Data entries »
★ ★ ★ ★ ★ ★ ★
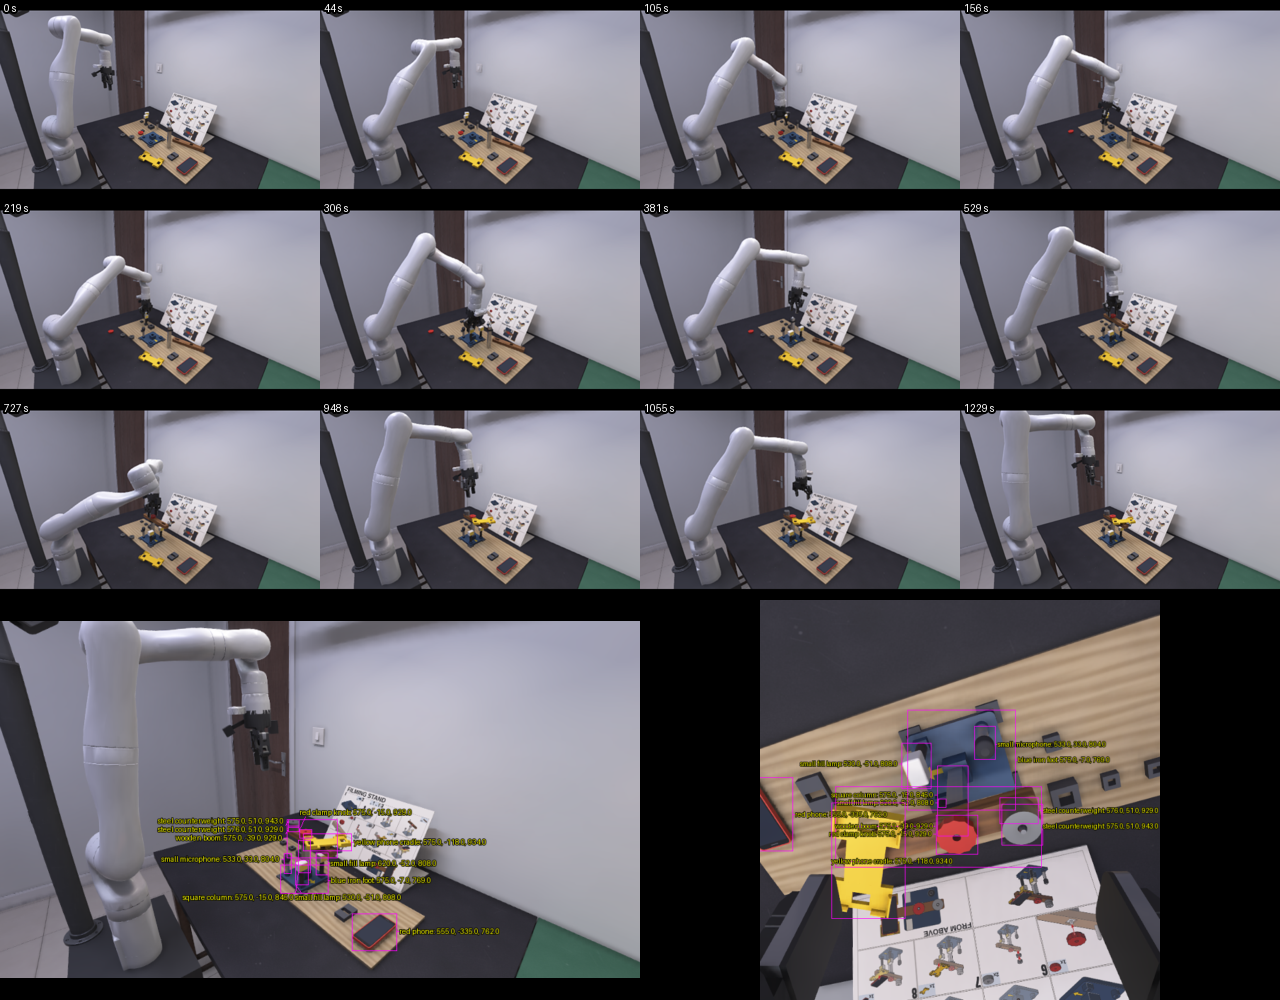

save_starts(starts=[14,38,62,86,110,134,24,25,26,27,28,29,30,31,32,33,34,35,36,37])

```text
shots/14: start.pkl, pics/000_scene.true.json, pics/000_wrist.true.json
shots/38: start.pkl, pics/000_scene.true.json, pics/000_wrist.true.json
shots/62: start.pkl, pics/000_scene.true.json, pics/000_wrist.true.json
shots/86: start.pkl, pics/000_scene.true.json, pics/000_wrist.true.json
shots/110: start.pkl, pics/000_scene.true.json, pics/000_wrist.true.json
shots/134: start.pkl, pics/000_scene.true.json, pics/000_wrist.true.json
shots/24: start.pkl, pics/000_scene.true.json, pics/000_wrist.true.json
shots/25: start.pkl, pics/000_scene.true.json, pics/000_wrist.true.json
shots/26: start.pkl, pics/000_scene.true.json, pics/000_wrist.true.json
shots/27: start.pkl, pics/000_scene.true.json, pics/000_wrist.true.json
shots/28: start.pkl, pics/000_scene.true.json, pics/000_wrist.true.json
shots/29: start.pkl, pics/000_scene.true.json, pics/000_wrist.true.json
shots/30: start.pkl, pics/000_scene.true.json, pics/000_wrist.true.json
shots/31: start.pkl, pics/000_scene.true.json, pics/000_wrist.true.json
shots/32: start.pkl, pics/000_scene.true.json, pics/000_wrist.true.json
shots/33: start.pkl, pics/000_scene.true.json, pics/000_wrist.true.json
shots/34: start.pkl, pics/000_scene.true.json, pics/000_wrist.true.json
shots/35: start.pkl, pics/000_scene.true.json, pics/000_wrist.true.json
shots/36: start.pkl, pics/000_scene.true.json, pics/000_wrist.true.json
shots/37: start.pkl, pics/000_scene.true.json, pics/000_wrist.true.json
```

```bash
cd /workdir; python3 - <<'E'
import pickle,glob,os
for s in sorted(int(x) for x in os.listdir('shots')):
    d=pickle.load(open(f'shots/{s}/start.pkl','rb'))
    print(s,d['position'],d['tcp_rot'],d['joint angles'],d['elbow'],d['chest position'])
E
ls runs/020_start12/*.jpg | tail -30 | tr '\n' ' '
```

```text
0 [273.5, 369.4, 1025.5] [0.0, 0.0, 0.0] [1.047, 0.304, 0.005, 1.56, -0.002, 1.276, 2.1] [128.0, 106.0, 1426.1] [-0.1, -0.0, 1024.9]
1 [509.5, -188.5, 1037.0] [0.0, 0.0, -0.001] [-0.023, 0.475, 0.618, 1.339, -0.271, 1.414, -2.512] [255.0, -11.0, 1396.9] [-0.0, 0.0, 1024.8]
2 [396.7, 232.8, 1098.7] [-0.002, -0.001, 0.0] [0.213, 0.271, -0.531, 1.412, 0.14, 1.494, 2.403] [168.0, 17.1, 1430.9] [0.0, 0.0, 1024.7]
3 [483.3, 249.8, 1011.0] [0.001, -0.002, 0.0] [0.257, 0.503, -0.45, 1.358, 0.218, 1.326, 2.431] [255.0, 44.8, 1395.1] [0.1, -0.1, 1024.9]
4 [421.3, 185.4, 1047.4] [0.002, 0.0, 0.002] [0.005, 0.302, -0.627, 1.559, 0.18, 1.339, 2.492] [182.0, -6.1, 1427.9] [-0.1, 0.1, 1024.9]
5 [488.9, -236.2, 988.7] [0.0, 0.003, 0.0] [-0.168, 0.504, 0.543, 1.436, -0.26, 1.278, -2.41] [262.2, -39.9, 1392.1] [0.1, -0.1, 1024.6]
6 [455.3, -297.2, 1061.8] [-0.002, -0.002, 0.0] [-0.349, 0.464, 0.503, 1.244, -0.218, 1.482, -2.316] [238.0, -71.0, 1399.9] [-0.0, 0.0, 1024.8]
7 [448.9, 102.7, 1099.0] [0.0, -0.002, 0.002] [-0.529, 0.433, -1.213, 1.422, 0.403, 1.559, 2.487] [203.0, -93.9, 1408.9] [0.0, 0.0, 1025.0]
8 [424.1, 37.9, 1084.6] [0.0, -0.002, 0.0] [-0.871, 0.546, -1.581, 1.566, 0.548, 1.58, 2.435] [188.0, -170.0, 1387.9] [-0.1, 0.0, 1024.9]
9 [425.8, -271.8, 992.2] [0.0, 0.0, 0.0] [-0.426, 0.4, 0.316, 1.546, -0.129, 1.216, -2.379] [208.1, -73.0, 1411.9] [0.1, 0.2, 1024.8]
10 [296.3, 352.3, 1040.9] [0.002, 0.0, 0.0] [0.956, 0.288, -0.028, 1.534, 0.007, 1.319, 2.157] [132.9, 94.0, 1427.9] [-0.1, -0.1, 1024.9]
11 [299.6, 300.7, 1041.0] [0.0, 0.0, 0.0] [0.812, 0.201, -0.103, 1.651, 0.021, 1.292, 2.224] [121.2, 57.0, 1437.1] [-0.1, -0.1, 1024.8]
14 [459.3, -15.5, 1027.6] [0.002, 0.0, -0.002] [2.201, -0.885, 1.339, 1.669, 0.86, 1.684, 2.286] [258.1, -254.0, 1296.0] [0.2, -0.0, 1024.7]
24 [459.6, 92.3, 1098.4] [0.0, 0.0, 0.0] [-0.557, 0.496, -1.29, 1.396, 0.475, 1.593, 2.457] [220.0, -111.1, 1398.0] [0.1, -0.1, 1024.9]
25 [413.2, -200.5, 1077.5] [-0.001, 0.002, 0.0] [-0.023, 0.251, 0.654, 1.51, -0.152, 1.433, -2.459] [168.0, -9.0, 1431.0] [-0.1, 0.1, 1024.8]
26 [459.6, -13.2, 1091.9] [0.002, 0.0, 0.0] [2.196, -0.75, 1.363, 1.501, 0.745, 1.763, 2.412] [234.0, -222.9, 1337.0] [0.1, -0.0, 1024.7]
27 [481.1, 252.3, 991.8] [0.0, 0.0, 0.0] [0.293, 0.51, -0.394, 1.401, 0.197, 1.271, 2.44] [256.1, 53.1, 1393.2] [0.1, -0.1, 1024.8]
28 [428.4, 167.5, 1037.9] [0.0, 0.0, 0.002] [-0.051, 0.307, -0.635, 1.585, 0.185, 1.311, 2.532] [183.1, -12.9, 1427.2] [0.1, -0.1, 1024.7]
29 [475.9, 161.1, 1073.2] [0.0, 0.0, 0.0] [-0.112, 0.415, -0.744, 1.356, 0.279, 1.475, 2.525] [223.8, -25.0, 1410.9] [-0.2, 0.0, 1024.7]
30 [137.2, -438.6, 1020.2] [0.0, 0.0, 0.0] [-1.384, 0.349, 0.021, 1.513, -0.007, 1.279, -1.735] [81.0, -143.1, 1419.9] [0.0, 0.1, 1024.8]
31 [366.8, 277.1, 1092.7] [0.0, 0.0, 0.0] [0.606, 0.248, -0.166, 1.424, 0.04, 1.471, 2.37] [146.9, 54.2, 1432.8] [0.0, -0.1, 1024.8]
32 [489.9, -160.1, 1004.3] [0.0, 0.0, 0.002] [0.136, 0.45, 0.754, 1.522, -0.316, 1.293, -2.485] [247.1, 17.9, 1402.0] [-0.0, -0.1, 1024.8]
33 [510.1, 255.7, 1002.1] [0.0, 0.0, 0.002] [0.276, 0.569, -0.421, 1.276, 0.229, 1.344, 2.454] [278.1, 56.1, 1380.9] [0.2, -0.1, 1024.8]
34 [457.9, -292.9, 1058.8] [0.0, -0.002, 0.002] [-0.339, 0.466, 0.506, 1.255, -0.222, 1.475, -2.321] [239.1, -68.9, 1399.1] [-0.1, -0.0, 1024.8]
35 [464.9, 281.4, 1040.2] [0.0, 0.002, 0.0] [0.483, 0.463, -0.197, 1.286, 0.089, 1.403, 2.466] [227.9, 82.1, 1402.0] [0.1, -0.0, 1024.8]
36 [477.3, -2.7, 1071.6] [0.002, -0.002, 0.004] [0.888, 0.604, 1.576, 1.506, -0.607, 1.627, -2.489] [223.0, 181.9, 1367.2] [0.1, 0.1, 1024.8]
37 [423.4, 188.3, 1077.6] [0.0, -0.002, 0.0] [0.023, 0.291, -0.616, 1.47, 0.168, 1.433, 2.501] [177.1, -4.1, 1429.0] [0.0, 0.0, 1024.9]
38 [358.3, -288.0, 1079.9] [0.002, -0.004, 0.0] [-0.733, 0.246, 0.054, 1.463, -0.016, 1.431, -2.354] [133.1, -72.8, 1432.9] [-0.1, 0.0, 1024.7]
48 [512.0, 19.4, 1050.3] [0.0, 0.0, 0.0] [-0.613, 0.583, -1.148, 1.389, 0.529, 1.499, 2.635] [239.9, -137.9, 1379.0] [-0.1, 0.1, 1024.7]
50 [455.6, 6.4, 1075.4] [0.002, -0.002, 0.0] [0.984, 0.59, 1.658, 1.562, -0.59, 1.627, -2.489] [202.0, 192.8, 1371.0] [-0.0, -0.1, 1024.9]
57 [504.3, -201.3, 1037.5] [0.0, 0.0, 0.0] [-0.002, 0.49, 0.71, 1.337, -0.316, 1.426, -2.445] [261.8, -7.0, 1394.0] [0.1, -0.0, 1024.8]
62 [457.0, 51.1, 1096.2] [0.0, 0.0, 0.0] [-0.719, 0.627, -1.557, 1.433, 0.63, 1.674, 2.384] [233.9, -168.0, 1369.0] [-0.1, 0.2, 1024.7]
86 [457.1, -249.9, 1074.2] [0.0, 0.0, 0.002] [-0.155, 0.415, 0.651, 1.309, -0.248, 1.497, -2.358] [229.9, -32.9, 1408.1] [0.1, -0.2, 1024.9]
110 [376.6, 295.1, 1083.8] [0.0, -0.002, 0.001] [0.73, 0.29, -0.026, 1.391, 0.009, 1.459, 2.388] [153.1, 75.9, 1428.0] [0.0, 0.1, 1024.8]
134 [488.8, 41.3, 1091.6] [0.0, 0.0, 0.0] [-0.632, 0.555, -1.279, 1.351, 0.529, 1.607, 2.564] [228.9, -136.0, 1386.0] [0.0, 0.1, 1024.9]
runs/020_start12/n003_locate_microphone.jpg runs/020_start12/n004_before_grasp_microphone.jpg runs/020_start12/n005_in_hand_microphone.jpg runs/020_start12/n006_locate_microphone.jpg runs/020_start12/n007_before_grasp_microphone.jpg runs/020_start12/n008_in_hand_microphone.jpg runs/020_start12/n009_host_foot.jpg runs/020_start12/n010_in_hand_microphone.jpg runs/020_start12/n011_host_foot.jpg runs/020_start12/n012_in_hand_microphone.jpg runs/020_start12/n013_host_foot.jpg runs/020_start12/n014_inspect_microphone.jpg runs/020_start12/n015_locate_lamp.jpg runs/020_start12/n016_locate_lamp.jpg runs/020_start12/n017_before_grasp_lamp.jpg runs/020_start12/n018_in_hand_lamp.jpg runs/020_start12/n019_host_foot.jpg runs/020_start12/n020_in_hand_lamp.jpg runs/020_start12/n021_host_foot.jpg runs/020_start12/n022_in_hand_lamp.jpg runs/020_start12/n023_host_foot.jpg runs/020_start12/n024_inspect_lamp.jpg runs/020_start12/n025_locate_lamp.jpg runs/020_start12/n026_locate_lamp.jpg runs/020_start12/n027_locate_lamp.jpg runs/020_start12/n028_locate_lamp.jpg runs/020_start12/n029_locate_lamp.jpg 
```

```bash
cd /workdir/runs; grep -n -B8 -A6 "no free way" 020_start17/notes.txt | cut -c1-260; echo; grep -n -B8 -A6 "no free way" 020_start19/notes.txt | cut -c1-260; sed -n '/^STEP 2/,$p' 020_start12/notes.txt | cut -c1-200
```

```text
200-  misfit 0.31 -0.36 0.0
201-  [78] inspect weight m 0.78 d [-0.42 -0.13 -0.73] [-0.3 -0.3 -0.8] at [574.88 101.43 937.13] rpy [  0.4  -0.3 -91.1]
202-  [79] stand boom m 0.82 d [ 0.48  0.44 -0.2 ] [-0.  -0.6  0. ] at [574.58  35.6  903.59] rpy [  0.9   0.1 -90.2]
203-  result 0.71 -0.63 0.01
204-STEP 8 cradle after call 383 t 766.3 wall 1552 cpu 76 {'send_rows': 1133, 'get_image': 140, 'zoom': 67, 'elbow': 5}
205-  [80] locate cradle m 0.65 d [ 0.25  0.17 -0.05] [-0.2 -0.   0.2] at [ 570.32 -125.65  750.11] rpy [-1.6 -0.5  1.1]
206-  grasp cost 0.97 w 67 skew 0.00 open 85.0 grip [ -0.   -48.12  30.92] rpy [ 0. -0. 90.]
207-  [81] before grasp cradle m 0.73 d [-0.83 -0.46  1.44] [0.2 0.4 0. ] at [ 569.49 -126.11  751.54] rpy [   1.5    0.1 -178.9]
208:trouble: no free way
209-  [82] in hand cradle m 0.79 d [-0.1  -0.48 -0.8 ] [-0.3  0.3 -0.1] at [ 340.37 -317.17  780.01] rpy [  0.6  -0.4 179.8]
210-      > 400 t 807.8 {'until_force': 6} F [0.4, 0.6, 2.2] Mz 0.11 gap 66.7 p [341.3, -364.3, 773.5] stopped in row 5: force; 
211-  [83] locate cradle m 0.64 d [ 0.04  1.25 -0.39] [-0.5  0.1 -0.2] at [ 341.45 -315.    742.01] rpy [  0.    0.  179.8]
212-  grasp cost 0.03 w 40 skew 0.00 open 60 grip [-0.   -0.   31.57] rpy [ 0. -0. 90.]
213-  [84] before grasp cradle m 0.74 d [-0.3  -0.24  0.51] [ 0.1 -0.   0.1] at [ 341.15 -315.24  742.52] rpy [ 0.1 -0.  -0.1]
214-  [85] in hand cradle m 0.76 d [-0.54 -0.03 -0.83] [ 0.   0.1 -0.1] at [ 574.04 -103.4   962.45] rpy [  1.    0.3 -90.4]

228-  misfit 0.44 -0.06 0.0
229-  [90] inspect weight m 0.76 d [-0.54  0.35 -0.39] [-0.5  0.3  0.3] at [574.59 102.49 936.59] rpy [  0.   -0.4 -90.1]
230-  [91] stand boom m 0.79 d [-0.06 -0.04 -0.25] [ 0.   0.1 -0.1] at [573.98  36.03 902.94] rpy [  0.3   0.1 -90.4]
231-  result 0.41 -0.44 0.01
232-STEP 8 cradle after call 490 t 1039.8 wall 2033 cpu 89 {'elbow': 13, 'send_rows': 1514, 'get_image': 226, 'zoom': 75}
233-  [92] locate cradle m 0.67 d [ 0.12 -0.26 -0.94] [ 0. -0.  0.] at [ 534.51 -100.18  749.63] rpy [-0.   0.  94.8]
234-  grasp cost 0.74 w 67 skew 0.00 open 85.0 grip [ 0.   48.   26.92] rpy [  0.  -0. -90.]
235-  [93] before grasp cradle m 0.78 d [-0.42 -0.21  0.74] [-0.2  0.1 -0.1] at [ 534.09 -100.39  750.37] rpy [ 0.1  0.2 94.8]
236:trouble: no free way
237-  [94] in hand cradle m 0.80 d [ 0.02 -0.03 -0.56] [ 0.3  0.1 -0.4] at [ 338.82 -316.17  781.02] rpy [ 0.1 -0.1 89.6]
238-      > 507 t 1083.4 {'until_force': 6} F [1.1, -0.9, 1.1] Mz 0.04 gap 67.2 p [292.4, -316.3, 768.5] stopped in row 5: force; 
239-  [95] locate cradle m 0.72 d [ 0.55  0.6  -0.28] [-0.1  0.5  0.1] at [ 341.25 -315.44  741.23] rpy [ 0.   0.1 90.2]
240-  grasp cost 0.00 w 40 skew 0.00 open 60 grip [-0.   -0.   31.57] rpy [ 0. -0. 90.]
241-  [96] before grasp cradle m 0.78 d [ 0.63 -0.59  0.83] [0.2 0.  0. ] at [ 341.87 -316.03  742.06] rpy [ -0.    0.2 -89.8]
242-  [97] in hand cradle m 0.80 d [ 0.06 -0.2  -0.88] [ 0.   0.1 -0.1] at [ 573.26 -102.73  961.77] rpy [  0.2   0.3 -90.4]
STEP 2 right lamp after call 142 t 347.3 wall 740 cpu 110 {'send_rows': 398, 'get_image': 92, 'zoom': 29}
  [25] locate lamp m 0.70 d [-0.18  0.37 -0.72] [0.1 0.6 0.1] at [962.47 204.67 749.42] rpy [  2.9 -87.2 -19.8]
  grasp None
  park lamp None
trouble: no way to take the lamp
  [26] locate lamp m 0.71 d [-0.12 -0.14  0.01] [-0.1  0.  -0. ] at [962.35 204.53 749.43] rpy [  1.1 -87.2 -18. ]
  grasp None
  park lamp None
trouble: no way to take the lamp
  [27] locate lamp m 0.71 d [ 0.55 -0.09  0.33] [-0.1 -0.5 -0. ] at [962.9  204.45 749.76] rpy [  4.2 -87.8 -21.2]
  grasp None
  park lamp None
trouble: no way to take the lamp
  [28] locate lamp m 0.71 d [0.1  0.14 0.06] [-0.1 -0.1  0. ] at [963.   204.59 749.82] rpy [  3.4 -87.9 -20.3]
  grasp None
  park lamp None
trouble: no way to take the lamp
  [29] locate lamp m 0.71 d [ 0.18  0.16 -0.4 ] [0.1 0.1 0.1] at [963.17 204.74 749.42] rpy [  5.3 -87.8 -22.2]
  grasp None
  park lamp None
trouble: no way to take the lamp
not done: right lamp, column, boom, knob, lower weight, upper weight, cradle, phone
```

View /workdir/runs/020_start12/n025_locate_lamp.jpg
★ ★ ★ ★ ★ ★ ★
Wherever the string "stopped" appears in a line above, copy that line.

210-      > 400 t 807.8 {'until_force': 6} F [0.4, 0.6, 2.2] Mz 0.11 gap 66.7 p [341.3, -364.3, 773.5] stopped in row 5: force; 
238-      > 507 t 1083.4 {'until_force': 6} F [1.1, -0.9, 1.1] Mz 0.04 gap 67.2 p [292.4, -316.3, 768.5] stopped in row 5: force; 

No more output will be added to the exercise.